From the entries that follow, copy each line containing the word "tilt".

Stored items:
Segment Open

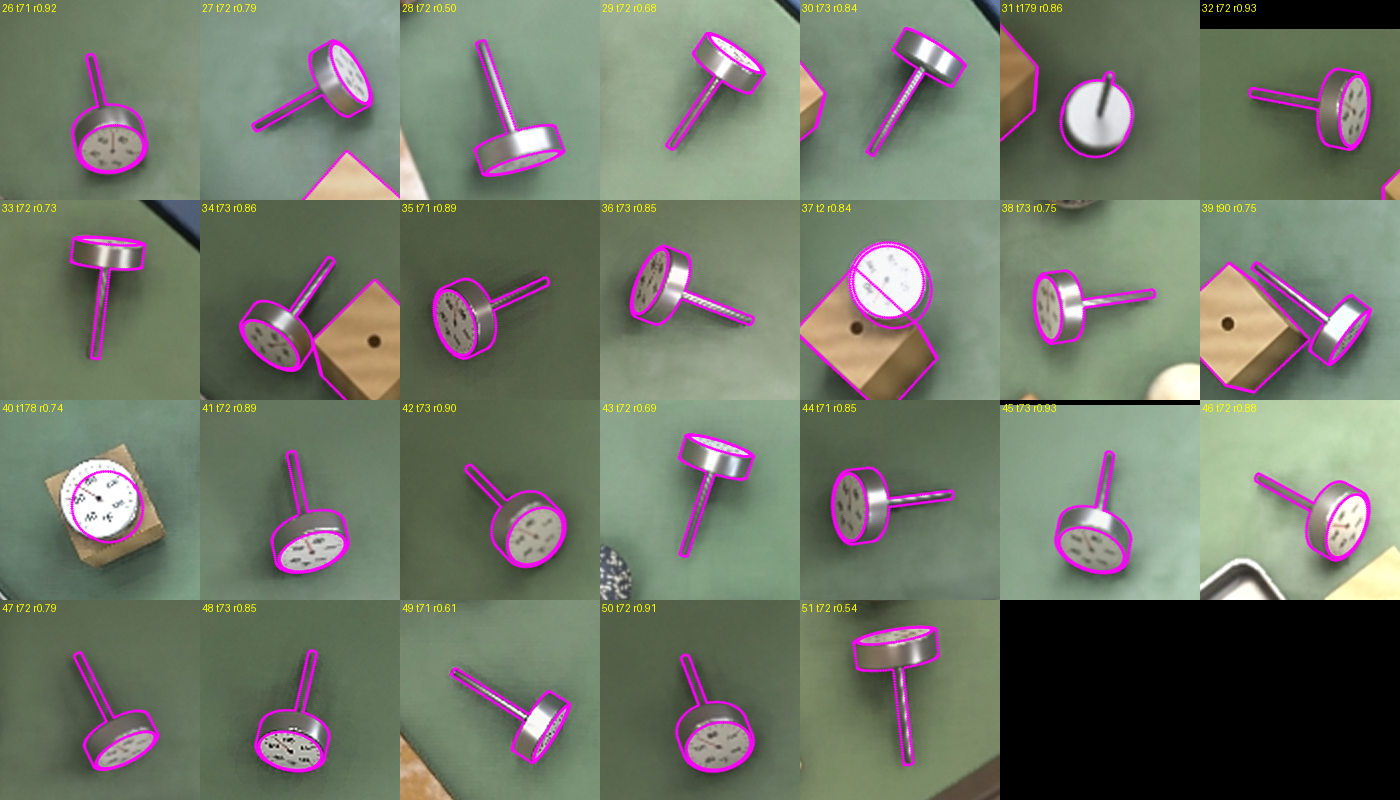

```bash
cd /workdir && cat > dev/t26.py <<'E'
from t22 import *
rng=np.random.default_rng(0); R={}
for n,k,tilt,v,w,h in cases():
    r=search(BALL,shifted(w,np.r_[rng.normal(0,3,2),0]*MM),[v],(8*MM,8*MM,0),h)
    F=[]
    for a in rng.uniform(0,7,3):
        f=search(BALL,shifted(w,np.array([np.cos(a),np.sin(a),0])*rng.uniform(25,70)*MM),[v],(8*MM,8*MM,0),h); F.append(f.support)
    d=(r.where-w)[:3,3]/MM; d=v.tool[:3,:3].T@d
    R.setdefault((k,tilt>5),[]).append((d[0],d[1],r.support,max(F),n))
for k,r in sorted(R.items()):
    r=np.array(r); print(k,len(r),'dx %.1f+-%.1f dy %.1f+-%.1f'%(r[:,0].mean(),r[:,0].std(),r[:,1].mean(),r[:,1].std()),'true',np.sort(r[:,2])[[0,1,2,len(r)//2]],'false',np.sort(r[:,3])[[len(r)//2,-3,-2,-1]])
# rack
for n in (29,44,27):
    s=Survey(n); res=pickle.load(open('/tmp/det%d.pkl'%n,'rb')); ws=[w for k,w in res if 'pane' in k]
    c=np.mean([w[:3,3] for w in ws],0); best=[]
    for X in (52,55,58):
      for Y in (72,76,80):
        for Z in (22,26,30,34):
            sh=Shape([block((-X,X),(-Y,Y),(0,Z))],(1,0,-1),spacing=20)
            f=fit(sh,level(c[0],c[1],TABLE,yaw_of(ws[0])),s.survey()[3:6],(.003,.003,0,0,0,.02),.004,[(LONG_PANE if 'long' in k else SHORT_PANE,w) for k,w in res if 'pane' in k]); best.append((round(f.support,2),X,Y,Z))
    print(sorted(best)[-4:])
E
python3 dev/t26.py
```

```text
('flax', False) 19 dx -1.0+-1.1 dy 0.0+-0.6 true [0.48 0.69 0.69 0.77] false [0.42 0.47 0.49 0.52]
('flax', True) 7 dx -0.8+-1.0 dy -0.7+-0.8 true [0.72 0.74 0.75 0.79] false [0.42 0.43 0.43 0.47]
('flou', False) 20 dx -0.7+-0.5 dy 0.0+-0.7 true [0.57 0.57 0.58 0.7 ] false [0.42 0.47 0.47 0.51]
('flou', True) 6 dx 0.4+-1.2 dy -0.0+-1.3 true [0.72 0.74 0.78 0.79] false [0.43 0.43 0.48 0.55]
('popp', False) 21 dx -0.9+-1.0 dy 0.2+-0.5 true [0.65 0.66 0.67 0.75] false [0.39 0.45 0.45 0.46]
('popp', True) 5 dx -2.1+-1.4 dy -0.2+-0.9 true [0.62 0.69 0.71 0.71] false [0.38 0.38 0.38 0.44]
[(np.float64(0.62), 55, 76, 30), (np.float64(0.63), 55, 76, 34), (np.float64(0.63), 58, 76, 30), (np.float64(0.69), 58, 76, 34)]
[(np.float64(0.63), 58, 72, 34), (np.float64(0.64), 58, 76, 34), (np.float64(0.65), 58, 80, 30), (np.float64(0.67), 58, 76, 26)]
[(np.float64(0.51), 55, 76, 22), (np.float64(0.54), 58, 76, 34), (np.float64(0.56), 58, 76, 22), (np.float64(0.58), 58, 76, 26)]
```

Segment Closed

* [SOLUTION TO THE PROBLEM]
for n,k,tilt,v,w,h in cases():
    R.setdefault((k,tilt>5),[]).append((d[0],d[1],r.support,max(F),n))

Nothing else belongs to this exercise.